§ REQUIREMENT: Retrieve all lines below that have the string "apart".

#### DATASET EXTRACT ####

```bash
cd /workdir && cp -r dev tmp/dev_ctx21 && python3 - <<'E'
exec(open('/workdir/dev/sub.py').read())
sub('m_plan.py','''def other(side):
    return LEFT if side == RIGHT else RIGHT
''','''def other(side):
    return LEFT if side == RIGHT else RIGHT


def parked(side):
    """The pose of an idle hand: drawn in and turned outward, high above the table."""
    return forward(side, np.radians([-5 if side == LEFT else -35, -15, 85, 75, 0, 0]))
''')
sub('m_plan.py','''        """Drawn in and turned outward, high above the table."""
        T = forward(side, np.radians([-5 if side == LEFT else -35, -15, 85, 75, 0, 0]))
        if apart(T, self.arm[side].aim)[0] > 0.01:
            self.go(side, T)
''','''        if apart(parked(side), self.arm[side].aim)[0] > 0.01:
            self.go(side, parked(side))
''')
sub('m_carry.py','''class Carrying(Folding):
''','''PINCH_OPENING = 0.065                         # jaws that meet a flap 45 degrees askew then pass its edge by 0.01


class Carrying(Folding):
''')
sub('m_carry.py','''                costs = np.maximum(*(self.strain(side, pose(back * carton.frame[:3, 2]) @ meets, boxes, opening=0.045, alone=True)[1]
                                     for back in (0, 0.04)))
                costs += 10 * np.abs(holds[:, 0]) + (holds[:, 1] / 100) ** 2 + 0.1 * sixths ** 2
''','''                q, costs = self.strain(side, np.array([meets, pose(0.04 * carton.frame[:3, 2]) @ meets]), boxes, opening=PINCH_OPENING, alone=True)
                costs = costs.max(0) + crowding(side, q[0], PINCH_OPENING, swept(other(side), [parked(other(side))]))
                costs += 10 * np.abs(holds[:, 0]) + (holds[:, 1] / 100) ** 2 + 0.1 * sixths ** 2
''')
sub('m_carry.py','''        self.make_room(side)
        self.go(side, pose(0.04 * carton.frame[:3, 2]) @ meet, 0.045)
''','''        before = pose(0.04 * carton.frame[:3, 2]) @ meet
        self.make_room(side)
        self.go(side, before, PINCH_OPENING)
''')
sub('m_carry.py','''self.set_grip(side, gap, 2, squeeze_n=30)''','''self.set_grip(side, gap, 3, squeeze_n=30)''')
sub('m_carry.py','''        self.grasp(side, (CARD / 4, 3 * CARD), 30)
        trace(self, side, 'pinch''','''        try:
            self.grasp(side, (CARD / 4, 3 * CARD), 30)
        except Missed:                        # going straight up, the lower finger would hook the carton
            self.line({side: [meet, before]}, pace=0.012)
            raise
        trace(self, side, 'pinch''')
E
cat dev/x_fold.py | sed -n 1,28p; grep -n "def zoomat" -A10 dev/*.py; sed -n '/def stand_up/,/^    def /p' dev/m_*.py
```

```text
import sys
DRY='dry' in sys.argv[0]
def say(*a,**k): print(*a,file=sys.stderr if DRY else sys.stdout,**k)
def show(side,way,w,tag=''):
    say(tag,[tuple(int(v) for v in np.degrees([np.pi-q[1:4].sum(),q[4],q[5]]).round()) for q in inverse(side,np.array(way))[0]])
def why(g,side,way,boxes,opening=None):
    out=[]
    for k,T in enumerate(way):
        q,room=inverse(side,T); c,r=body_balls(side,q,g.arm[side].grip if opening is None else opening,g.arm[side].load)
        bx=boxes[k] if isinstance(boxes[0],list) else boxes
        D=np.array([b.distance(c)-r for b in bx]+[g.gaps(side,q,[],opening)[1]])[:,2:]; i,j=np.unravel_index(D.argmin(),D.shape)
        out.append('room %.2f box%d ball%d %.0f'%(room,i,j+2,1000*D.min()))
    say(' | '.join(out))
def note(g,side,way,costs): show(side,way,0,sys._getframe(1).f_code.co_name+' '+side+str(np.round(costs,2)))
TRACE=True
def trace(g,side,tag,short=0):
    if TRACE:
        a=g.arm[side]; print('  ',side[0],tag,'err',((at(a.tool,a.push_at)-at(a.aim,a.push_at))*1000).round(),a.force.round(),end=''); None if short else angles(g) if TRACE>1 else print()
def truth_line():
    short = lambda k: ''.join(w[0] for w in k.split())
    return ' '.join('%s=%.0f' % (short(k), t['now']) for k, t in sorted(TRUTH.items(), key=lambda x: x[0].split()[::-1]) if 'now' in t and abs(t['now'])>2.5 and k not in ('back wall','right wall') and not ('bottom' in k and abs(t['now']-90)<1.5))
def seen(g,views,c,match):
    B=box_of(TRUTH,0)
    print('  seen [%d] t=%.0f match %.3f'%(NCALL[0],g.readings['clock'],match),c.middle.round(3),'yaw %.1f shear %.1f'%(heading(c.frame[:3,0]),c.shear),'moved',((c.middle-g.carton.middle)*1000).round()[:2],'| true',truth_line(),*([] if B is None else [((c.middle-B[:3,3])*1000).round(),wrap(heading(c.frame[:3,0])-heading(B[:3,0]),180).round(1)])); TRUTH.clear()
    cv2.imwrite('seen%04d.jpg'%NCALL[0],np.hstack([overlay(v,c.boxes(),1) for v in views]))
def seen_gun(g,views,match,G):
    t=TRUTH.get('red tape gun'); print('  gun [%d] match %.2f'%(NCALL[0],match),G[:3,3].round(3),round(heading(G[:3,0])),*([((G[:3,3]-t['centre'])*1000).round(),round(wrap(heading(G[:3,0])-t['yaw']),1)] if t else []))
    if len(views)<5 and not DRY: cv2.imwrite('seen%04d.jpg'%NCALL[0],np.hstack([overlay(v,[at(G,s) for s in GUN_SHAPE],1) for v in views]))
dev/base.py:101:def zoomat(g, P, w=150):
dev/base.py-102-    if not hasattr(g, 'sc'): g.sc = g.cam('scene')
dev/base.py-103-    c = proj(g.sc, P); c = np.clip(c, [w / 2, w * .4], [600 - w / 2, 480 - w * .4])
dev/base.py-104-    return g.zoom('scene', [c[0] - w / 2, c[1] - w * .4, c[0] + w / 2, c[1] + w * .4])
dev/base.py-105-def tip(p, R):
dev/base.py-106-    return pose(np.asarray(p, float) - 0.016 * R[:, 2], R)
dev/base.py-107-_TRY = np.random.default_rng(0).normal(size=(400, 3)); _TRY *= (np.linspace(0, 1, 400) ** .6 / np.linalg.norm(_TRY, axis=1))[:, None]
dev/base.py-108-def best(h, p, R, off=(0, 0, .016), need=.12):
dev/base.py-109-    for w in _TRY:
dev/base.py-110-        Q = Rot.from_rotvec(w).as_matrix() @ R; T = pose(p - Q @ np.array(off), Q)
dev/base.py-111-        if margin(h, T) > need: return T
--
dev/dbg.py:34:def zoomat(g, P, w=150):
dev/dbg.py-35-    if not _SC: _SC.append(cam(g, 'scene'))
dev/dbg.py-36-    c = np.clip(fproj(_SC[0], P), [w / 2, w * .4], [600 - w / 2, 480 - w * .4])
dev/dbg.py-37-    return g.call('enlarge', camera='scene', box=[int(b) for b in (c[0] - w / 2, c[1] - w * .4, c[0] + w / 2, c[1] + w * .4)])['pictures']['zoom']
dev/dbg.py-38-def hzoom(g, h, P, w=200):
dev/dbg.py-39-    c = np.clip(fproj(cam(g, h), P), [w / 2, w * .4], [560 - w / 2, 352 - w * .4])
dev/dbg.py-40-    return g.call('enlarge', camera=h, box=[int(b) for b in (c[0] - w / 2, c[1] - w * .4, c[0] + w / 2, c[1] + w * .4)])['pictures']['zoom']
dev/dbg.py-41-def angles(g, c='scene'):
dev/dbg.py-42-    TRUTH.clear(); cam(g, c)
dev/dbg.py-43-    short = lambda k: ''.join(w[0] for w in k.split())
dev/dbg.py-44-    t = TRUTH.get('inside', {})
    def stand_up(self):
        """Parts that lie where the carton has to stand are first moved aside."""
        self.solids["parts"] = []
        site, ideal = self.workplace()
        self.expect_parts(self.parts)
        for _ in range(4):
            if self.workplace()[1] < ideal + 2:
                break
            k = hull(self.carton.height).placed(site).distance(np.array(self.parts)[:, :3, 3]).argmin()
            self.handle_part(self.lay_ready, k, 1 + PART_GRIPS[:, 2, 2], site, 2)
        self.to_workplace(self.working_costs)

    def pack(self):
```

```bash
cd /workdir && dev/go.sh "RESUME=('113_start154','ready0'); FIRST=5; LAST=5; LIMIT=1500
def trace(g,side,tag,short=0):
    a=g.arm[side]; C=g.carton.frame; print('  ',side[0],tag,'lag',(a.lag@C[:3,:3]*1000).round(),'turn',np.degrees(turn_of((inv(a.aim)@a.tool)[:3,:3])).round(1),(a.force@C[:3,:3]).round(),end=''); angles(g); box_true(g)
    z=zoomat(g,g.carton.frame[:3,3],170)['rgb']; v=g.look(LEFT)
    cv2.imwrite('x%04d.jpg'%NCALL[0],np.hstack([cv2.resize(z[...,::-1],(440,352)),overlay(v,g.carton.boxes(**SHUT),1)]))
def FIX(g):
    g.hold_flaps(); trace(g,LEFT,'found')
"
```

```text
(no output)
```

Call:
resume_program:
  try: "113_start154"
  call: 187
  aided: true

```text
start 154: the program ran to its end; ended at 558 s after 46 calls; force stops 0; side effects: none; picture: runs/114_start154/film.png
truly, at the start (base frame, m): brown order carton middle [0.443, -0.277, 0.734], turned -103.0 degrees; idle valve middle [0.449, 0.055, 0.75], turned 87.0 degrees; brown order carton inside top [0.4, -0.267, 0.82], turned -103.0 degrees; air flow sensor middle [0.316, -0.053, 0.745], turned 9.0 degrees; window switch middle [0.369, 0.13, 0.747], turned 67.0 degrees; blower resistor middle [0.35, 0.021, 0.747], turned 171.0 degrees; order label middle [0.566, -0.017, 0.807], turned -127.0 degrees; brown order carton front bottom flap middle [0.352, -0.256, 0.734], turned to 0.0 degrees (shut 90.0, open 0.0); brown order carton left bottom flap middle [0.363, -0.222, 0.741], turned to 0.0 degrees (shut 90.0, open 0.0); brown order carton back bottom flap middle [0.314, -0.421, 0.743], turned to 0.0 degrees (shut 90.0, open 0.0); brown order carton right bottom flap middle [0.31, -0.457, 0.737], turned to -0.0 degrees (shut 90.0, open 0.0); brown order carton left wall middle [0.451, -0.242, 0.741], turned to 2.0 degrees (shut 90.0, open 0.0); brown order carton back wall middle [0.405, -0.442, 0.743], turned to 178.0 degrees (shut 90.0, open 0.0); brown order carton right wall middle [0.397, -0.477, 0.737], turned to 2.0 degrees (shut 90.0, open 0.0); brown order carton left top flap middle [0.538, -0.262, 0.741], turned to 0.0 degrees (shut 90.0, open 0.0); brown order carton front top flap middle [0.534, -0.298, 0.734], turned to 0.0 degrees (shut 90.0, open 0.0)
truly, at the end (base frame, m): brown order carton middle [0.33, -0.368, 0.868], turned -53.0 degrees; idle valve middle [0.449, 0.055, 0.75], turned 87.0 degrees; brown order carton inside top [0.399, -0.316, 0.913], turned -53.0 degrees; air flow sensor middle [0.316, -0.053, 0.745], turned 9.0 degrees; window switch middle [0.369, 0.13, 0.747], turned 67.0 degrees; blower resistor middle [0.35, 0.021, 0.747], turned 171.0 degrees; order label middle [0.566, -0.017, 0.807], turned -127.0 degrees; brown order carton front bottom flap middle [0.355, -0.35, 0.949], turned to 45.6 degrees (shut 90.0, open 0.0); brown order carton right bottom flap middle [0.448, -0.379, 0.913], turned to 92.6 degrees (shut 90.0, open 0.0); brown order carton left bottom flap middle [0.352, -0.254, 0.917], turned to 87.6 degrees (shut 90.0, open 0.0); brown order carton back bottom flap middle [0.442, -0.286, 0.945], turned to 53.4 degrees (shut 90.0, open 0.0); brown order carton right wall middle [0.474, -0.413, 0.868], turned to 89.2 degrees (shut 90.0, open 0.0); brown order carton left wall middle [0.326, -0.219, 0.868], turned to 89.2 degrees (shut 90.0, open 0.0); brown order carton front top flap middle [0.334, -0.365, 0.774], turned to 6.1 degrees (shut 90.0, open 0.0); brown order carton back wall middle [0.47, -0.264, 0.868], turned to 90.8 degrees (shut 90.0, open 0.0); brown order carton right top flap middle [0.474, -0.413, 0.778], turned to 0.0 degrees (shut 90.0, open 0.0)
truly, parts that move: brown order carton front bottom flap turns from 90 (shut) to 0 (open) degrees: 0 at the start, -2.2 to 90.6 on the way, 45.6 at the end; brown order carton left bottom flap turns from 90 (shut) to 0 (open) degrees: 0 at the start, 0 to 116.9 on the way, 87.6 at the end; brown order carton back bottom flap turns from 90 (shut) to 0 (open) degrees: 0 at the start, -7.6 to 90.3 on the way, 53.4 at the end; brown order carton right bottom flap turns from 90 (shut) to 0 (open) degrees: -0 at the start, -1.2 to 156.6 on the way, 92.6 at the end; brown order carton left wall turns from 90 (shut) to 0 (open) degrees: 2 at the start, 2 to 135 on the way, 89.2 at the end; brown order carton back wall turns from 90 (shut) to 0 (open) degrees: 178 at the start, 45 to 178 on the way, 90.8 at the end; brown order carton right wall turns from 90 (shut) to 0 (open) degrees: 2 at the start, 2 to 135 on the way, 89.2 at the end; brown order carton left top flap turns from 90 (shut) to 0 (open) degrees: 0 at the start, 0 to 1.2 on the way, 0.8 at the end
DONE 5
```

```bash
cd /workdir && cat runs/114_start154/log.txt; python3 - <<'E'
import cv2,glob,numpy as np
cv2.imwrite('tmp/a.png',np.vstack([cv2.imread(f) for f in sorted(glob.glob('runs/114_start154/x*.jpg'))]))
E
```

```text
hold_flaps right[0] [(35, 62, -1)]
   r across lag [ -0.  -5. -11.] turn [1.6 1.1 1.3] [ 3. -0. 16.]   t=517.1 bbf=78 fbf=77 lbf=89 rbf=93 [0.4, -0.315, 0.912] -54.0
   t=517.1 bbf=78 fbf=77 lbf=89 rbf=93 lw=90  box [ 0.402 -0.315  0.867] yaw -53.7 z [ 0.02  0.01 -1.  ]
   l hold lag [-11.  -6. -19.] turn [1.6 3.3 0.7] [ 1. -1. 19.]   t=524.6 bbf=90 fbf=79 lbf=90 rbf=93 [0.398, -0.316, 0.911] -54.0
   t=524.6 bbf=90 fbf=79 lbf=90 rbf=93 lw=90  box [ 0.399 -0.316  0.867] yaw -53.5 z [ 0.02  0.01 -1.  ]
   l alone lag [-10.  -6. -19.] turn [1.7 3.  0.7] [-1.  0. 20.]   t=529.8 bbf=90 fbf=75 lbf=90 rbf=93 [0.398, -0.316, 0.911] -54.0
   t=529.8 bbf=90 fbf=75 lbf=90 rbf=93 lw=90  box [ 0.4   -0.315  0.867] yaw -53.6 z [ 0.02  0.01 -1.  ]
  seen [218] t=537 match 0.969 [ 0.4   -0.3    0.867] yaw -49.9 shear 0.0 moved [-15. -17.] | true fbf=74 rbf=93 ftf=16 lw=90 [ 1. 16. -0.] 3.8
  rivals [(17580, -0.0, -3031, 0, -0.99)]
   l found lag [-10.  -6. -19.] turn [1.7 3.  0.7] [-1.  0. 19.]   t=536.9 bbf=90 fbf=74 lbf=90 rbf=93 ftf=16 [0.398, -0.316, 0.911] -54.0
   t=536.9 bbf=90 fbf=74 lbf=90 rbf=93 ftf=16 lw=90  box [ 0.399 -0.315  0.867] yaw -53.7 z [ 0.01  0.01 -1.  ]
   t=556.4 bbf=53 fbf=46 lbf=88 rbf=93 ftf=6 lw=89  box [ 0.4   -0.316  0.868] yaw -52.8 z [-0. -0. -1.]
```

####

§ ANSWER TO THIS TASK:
        if apart(T, self.arm[side].aim)[0] > 0.01:
''','''        if apart(parked(side), self.arm[side].aim)[0] > 0.01:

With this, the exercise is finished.